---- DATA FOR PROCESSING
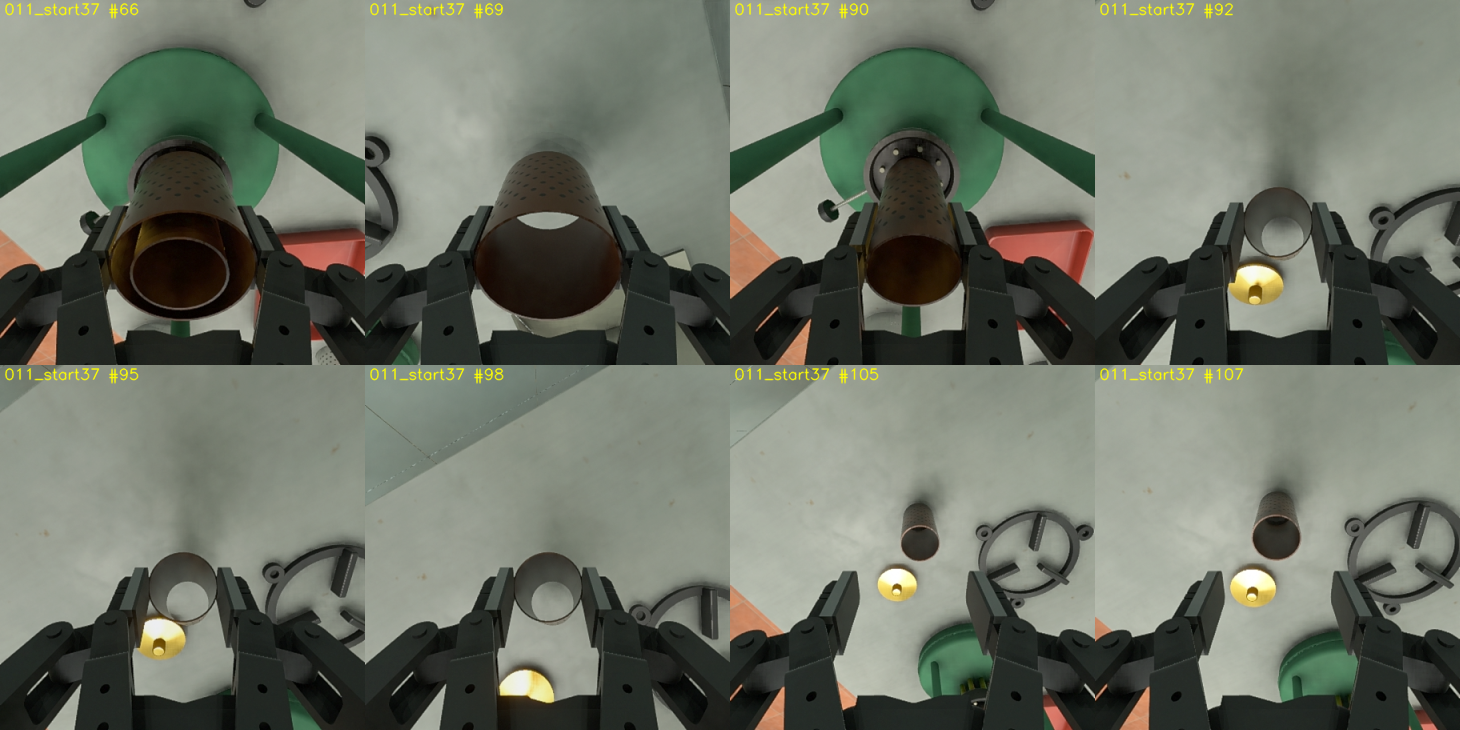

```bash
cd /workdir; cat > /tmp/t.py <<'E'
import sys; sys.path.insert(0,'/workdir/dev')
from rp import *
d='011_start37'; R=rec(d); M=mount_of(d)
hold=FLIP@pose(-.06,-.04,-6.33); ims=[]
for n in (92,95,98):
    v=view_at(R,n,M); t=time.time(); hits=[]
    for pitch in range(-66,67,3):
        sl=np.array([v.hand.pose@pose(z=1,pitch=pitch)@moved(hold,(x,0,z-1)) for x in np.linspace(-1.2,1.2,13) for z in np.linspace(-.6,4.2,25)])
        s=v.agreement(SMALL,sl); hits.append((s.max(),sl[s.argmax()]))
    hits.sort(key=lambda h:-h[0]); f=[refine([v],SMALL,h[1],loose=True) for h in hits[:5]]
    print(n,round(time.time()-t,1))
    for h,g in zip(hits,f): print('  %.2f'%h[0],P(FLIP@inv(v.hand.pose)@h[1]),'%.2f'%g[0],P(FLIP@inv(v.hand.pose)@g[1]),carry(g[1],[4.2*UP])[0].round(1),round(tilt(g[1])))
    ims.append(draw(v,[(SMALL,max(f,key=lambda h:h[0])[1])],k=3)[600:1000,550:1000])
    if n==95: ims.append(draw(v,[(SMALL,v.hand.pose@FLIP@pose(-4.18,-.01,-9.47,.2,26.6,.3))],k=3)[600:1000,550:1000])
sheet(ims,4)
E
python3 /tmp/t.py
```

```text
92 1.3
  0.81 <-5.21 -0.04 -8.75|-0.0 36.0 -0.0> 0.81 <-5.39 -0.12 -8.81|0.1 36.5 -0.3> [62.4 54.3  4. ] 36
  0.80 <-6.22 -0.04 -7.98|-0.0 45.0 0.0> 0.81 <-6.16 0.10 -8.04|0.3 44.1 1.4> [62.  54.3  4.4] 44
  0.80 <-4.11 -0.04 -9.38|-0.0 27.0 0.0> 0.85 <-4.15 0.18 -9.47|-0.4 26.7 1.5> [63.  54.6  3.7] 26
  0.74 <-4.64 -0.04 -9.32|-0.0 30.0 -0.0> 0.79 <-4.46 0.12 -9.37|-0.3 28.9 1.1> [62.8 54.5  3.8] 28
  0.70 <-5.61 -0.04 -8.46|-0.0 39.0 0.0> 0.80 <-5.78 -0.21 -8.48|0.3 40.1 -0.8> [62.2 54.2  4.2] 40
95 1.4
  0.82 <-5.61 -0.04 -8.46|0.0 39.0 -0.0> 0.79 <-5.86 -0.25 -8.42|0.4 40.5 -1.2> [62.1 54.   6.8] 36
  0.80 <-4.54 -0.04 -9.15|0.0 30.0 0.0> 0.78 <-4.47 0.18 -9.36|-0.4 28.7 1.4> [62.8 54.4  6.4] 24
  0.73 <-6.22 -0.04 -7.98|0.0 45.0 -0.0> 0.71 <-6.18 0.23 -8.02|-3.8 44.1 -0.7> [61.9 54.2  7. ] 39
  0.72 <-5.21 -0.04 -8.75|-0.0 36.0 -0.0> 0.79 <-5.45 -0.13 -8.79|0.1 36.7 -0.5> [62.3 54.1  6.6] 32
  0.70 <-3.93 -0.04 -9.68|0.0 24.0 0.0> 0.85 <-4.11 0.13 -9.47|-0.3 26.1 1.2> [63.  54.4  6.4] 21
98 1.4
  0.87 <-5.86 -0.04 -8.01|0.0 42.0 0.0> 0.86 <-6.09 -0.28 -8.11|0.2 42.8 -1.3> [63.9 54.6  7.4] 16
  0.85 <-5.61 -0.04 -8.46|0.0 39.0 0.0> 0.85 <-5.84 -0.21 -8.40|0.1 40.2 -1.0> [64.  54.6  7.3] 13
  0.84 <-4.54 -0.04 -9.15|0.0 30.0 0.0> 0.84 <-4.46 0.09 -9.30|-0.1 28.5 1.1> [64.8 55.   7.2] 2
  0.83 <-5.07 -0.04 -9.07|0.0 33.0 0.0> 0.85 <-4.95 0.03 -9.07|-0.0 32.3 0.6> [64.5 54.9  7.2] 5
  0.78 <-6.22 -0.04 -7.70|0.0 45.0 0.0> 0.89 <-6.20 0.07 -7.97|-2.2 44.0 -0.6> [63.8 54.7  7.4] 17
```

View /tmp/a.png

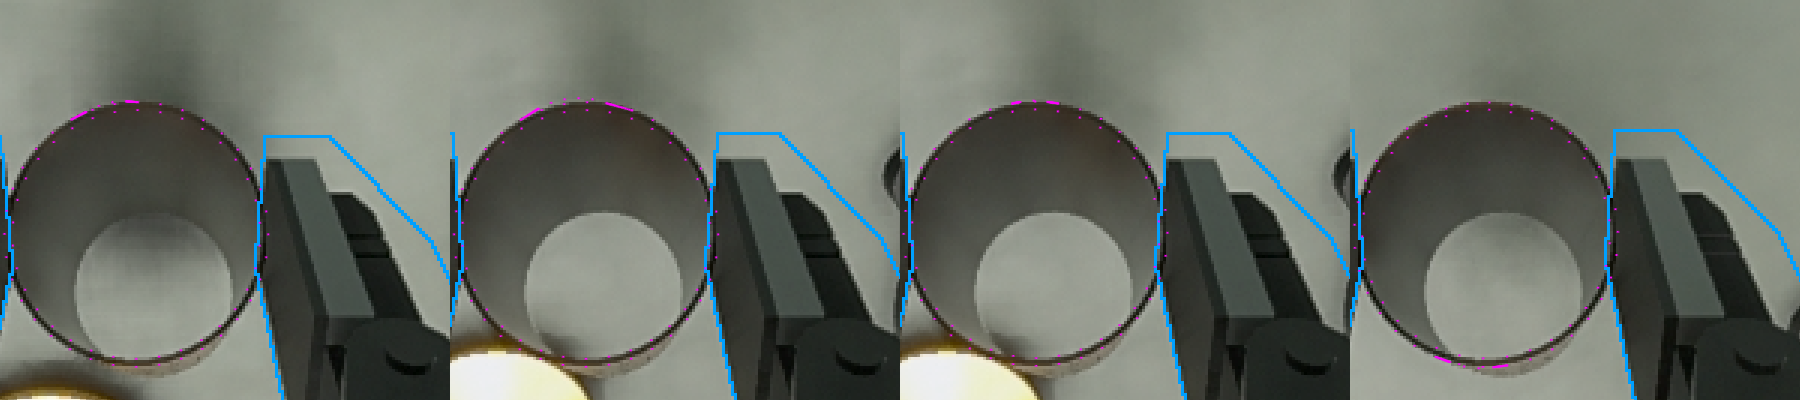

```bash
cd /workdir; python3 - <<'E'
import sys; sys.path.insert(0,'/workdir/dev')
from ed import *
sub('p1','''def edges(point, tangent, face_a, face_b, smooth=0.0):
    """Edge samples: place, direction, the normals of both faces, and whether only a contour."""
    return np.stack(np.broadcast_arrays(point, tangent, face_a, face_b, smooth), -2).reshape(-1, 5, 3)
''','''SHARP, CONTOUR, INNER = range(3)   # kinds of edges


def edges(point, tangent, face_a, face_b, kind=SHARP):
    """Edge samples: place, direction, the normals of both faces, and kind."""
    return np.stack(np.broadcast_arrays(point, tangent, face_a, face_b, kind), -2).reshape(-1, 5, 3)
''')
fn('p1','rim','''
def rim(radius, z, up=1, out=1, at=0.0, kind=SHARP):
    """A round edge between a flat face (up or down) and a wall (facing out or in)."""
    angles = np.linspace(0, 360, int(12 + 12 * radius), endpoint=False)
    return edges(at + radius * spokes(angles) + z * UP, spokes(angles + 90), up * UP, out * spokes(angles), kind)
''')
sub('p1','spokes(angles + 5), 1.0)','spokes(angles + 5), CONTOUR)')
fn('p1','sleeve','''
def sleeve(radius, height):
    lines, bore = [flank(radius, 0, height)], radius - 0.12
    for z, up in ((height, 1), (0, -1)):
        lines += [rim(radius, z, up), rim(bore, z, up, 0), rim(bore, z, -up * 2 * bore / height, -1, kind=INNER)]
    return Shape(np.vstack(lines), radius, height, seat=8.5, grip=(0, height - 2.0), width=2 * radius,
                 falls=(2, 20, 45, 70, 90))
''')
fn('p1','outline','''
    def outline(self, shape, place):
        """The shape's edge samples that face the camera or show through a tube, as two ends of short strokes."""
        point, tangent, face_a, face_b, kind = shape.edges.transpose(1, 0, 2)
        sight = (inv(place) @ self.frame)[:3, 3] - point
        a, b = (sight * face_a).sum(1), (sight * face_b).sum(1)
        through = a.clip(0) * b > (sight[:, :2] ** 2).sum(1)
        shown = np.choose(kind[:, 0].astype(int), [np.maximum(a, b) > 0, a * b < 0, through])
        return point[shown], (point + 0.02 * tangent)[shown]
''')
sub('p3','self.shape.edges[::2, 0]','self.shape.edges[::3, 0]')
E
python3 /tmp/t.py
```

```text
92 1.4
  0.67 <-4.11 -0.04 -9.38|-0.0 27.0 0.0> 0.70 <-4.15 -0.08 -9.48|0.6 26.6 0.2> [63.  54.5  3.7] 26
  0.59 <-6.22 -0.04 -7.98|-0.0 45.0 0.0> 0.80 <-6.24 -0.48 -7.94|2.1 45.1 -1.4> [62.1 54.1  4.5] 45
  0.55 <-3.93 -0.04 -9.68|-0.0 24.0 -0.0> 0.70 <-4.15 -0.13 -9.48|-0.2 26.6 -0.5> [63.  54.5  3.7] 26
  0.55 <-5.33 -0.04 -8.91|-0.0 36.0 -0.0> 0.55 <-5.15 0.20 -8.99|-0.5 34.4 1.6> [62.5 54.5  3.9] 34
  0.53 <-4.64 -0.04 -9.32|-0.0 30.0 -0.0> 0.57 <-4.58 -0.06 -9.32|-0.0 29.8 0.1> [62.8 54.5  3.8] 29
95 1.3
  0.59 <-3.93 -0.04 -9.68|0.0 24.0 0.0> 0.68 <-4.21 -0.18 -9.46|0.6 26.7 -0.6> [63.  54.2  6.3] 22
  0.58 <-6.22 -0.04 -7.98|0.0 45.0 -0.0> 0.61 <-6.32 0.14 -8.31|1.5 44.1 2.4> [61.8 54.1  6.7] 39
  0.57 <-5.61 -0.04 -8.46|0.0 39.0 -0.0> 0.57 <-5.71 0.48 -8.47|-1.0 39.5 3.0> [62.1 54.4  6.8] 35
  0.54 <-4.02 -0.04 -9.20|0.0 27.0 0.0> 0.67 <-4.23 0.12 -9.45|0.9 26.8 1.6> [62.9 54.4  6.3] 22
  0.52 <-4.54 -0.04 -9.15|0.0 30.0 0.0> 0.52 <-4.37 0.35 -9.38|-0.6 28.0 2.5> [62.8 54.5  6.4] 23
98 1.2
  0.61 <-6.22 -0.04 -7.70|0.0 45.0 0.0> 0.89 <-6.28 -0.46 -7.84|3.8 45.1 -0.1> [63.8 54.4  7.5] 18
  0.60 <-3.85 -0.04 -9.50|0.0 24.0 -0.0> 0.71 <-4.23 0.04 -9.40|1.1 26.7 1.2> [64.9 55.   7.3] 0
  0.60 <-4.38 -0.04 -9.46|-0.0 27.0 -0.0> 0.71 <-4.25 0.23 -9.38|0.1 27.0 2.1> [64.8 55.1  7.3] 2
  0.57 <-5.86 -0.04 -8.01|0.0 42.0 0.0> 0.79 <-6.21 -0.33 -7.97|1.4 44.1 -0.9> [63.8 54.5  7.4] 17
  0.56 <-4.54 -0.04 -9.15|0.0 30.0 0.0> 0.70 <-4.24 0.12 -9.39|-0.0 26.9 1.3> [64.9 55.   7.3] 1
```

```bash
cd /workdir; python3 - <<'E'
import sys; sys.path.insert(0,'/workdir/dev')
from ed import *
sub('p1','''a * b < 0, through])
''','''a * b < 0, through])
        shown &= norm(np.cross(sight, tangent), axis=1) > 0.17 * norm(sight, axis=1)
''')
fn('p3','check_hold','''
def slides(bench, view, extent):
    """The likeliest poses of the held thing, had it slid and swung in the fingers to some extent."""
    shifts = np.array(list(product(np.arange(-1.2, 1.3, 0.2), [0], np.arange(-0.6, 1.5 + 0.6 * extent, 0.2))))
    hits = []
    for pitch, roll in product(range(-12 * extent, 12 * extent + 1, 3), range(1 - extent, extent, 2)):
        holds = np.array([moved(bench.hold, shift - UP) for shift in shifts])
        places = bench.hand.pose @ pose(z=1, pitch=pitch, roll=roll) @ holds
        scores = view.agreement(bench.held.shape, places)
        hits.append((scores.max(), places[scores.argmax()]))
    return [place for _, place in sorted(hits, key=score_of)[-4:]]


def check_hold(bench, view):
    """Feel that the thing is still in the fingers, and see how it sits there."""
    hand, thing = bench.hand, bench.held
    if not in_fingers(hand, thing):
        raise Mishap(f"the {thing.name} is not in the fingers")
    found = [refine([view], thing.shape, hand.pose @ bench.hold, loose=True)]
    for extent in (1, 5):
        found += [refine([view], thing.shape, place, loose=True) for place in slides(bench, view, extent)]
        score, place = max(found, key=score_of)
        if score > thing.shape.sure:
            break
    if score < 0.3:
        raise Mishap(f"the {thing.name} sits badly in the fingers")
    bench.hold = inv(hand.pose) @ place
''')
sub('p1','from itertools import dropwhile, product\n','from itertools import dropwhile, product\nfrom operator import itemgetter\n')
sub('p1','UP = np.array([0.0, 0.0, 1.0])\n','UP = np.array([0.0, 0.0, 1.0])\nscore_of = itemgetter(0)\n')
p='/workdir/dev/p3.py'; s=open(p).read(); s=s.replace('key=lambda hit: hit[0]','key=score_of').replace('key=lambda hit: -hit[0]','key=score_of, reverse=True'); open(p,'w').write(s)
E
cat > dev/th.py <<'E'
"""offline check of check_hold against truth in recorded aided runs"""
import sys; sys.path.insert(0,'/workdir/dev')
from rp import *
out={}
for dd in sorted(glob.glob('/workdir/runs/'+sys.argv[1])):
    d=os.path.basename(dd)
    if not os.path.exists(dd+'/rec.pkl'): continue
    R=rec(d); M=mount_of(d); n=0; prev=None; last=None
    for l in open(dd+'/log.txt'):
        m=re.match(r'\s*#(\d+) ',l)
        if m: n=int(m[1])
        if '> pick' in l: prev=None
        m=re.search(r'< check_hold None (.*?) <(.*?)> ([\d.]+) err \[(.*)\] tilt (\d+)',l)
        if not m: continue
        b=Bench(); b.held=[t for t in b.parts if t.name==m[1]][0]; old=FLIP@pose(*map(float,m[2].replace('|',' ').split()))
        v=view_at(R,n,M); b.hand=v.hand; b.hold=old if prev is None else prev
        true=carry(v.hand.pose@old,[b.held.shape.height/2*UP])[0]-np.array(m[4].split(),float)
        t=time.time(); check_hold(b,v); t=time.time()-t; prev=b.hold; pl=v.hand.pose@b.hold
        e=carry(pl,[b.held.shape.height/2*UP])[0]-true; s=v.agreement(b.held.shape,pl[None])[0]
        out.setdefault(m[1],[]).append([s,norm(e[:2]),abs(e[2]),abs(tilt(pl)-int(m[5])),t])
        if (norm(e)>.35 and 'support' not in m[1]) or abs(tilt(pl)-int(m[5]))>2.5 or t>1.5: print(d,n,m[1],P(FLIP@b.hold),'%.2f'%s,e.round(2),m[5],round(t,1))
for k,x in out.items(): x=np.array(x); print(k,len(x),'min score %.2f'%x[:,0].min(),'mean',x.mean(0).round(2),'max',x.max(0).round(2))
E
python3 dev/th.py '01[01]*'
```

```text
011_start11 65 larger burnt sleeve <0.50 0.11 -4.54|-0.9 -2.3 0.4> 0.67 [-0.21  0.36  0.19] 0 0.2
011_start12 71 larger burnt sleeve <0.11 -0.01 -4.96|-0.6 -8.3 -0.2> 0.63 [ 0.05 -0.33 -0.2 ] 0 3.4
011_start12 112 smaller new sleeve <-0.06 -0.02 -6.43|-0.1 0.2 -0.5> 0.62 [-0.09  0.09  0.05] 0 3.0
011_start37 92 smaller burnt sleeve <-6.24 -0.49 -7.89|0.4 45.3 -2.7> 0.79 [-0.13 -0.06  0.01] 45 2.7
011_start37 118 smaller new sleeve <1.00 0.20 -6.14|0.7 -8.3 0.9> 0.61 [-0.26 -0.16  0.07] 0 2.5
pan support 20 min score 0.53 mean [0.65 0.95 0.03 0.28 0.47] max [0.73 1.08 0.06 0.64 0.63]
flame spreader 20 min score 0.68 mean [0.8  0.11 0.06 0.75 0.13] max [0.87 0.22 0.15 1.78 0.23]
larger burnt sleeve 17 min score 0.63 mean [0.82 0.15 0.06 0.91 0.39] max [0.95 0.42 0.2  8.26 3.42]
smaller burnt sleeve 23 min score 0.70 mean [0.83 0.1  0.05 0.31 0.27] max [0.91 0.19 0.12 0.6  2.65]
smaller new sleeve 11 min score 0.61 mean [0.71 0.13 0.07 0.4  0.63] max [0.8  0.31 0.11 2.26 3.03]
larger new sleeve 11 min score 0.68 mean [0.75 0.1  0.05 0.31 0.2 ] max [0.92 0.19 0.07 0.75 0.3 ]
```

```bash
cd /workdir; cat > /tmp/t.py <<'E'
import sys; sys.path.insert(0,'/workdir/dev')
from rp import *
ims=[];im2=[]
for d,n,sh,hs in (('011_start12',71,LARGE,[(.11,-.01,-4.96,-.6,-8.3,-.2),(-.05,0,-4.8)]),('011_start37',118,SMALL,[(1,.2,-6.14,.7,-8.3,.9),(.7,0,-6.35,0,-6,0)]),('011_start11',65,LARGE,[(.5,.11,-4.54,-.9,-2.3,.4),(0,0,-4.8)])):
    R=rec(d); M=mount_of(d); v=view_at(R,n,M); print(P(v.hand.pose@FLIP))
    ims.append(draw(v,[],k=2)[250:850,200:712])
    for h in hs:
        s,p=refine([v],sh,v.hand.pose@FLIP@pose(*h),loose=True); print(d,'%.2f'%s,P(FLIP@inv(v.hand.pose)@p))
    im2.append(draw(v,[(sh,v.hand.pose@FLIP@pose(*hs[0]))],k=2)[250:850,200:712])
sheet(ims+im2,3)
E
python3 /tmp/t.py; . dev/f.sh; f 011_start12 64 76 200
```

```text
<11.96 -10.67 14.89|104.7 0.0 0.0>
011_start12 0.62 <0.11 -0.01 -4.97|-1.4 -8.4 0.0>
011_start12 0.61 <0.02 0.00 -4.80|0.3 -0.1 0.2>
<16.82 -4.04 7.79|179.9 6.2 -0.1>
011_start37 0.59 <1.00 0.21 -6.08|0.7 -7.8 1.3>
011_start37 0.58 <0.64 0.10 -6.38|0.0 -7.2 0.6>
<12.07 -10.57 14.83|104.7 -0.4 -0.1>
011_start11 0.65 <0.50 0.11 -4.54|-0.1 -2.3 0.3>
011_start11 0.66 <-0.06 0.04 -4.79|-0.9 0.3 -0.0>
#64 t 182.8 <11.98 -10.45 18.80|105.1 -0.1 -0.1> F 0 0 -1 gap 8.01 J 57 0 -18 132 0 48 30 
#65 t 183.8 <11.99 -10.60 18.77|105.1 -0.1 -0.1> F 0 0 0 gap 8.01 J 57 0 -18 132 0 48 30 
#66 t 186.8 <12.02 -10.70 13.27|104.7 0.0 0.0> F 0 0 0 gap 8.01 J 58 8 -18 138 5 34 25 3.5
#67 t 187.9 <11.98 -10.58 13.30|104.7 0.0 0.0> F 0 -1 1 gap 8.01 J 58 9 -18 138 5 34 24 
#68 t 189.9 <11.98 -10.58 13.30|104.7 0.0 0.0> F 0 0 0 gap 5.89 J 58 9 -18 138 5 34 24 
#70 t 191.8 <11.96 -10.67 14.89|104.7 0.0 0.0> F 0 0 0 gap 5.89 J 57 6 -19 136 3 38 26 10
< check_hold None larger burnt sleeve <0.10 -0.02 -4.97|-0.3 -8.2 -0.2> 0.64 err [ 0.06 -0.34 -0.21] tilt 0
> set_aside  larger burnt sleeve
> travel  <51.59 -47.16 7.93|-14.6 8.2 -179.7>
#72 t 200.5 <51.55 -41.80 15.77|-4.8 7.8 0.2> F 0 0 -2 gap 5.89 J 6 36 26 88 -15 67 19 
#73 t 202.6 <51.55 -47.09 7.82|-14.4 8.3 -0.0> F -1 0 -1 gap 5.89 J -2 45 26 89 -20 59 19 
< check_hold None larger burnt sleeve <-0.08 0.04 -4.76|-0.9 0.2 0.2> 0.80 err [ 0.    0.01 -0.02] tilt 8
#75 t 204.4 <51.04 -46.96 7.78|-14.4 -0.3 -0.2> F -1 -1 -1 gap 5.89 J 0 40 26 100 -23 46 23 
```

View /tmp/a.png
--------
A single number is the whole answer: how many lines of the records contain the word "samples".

3